Human SCARB2-Dependent Infection by Coxsackievirus A7, A14, and A16 and Enterovirus 71

Published ahead of print 21 March 2012

1. Seiya Yamayoshi^a,
2. Setsuko Iizuka^b,
3. Teruo Yamashita^c,
4. Hiroko Minagawa^c,
5. Katsumi Mizuta^d,
6. Michiko Okamoto^e,*,
7. Hidekazu Nishimura^e,
8. Kanako Sanjoh^f,
9. Noriko Katsushima^g,
10. Tsutomu Itagaki^h,
11. Yukio Nagaiⁱ,
12. Ken Fujii^a and
13. Satoshi Koike^a

+ Author Affiliations

1. ^aNeurovirology Project, Tokyo Metropolitan Institute of Medical Science, Tokyo, Japan
2. ^bShimane Prefectural Institute of Public Health and Environmental Science, Matsue, Shimane, Japan
3. ^cAichi Prefectural Institute of Public Health, Nagoya, Aichi, Japan
4. ^dYamagata Prefectural Institute of Public Health, Yamagata, Japan
5. ^eVirus Research Center, Sendai Medical Center, Sendai, Miyagi, Japan
6. ^fSanjoh Clinic, Shinjo, Yamagata, Japan
7. ^gKatsushima Pediatric Clinic, Yamagata, Japan
8. ^hYamanobe Pediatric Clinic, Higashimurayama, Yamagata, Japan
9. ⁱNagai Children's Clinic, Sendai, Miyagi, Japan

ABSTRACT

Human enterovirus species A (HEV-A) consists of at least 16 members of different serotypes that are known to be the causative agents of hand, foot, and mouth disease (HFMD), herpangina, and other diseases, such as respiratory disease and polio-like flaccid paralysis. Enterovirus 71 (EV71) and coxsackievirus A16 (CVA16) are the major causative agents of HFMD. CVA5, CVA6, CVA10, and CVA12 mainly cause herpangina or are occasionally involved with sporadic cases of HFMD.

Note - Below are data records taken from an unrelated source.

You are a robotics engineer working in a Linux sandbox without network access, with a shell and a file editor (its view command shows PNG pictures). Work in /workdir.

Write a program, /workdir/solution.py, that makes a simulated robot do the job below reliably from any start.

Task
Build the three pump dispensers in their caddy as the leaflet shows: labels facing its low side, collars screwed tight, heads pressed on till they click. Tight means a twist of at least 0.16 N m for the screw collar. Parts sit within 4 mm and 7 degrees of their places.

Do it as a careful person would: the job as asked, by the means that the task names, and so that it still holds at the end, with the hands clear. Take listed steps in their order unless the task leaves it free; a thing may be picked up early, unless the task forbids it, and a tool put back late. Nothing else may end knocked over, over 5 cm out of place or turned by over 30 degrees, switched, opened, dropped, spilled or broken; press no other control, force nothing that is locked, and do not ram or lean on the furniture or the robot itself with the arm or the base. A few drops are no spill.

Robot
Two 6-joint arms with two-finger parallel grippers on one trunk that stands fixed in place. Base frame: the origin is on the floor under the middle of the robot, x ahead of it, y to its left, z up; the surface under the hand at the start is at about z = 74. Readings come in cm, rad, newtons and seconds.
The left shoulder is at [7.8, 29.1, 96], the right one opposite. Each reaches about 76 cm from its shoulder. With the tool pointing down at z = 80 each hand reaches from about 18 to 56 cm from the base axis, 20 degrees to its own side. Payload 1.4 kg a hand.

We have previously shown that human scavenger receptor class B, member 2 (SCARB2) is a cellular receptor for EV71 and CVA16. Using a large number of clinical isolates of HEV-A, we explored whether all clinical isolates of EV71 and other serotypes of HEV-A infected cells via SCARB2.

We tested this possibility by infecting L-SCARB2 cells, which are L929 cells expressing human SCARB2, by infecting human RD cells that had been treated with small interfering RNAs for SCARB2 and by directly binding the viruses to a soluble SCARB2 protein.

We showed that all 162 clinical isolates of EV71 propagated in L-SCARB2 cells, suggesting that SCARB2 is the critical receptor common to all EV71 strains. In addition, CVA7, CVA14, and CVA16, which are most closely related to each other, also utilized SCARB2 for infection. EV71, CVA14, and CVA16 are highly associated with HFMD, and EV71 and CVA7 are occasionally associated with neurological diseases, suggesting that SCARB2 plays important roles in the development of these diseases. In contrast, another group of viruses, such as CVA2, CVA3, CVA4, CVA5, CVA6, CVA8, CVA10, and CVA12, which are relatively distant from the EV71 group, is associated mainly with herpangina. None of these clinical isolates infected via the SCARB2-dependent pathway.

HEV-A viruses can be divided into at least two groups depending on the use of SCARB2, and the receptor usage plays an important role in developing the specific diseases for each group.